AUTHOR=Arantes Lidia Maria Rebolho Batista , Cruvinel-Carloni Adriana , de Carvalho Ana Carolina , Sorroche Bruna Pereira , Carvalho André Lopes , Scapulatempo-Neto Cristovam , Reis Rui Manuel
TITLE=TERT Promoter Mutation C228T Increases Risk for Tumor Recurrence and Death in Head and Neck Cancer Patients
JOURNAL=Frontiers in Oncology
VOLUME=10
YEAR=2020
URL=https://www.frontiersin.org/journals/oncology/articles/10.3389/fonc.2020.01275
DOI=10.3389/fonc.2020.01275
ISSN=2234-943X
ABSTRACT=
Background: Head and neck squamous cell carcinoma (HNSCC) is usually associated to tobacco and alcohol consumption. Increased telomerase activity has been consistently detected in 80–90% of malignant tumors, including HNSCC. Mutations within the promoter region of telomerase reverse transcriptase (TERT) that confer enhanced TERT promoter activity have been reported in two major hotspots, designated C228T and C250T.
Objectives: To evaluate TERT promoter mutations C228T and C250T in HNSCC patients from Brazil and correlate with patients' outcome.
Materials and Methods: Formalin-fixed paraffin-embedded tissues were obtained from 88 HNSCC patients and analyzed for TERT promoter mutations C228T and C250T by pyrosequencing.
Results: The overall prevalence of hotspot TERT mutations in HNSCC samples was of 27.3%, with 6.8% at locus C228T and 20.5% at C250T. The majority (92%) of mutated cases were located in oral cavity, mainly at the tongue. We observed that 94.4% of the patients harboring TERT promoter mutation C250T were alcohol consumers (p = 0.032) and 66.7% of the patients harboring TERT promoter mutation C228T were not alcohol consumers (p = 0.035). The presence of C228T mutation impacted patient outcome, with a significant decrease in disease-free survival (20.0 vs. 63.0%, p =0.017) and in overall survival (16.7 vs. 45.1%, p = 0.017).

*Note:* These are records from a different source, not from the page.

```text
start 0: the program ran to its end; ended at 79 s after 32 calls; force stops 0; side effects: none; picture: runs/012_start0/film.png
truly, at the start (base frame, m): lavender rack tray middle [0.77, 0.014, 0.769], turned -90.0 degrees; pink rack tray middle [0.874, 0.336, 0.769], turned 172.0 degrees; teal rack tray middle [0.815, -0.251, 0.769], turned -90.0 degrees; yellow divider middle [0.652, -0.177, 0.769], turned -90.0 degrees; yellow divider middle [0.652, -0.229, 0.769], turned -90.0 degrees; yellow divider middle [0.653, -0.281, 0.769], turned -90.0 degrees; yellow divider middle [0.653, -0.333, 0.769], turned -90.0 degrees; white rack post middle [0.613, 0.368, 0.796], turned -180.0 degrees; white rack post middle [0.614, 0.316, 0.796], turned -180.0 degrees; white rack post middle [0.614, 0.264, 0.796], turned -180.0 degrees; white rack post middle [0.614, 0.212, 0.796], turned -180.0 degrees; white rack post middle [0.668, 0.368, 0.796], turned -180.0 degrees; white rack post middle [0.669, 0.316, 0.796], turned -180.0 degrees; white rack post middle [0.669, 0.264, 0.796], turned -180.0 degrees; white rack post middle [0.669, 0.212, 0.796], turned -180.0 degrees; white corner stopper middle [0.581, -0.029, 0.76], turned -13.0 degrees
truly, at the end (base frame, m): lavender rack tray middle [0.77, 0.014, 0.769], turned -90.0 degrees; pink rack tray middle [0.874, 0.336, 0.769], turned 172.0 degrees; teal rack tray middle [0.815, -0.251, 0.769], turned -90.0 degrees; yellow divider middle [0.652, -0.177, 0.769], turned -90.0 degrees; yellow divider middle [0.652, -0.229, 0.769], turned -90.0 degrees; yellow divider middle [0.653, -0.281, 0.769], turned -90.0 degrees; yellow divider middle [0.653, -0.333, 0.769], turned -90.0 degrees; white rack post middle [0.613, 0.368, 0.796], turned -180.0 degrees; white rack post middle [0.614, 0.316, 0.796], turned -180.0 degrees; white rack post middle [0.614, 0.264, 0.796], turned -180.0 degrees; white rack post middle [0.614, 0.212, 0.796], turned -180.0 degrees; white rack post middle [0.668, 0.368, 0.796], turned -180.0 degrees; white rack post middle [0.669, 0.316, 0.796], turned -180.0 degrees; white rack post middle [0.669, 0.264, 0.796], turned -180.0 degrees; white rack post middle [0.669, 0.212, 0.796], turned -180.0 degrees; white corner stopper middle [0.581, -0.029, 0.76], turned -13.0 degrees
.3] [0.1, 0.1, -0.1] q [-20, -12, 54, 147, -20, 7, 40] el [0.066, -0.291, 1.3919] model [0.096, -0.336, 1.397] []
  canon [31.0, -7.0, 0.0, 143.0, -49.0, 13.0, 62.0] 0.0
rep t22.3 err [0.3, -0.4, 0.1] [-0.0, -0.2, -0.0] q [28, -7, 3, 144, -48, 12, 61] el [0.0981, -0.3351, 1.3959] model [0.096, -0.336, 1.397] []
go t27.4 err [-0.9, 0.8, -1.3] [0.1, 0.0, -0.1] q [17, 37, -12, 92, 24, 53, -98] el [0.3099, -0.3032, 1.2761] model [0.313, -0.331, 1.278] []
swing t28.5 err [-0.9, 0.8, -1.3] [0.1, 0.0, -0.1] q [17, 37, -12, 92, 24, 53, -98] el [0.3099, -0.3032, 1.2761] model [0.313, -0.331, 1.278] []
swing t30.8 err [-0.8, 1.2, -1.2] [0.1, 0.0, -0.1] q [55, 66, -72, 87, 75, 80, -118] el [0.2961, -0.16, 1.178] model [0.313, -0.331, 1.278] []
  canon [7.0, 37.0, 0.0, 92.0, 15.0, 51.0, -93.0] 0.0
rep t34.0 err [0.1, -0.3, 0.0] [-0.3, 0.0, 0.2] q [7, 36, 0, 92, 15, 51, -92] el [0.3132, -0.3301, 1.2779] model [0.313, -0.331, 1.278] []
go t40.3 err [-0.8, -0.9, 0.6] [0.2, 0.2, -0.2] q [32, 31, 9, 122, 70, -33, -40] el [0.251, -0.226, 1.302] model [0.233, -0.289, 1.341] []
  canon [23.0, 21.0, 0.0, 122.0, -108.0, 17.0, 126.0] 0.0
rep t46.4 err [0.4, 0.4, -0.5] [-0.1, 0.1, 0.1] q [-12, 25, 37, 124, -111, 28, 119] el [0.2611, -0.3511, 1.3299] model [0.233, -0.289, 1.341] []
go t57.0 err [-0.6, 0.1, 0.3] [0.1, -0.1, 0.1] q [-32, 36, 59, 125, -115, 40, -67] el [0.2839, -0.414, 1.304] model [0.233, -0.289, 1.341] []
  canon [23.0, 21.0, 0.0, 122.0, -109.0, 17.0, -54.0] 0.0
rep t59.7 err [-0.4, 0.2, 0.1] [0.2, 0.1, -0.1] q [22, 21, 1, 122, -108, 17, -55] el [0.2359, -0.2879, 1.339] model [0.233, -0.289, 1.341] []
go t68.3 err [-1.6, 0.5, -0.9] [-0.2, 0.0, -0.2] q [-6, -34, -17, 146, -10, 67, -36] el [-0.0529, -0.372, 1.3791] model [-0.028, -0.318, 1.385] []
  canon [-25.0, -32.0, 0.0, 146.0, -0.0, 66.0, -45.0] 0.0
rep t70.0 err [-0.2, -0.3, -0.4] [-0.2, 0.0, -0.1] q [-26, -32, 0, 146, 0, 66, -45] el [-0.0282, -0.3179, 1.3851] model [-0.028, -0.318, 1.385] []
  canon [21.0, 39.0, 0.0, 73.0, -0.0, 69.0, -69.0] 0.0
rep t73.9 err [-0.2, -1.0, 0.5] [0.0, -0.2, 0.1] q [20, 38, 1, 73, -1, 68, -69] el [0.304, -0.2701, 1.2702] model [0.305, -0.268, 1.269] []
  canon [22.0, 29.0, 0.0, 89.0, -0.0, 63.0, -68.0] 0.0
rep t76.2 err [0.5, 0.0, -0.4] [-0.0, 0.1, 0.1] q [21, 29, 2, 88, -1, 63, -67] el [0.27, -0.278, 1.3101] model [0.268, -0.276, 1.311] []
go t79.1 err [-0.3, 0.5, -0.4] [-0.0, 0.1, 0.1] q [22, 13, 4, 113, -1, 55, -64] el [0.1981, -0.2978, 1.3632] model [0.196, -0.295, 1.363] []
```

Conclusion: This is the first report of a TERT promoter mutations in HNSCC patients from South America. The high prevalence of TERT mutation, as well as its association with poor disease-free survival and overall survival, particular at C228T locus might serve as a prognostic biomarker in HNSCC to help clinicians in the management of treatment.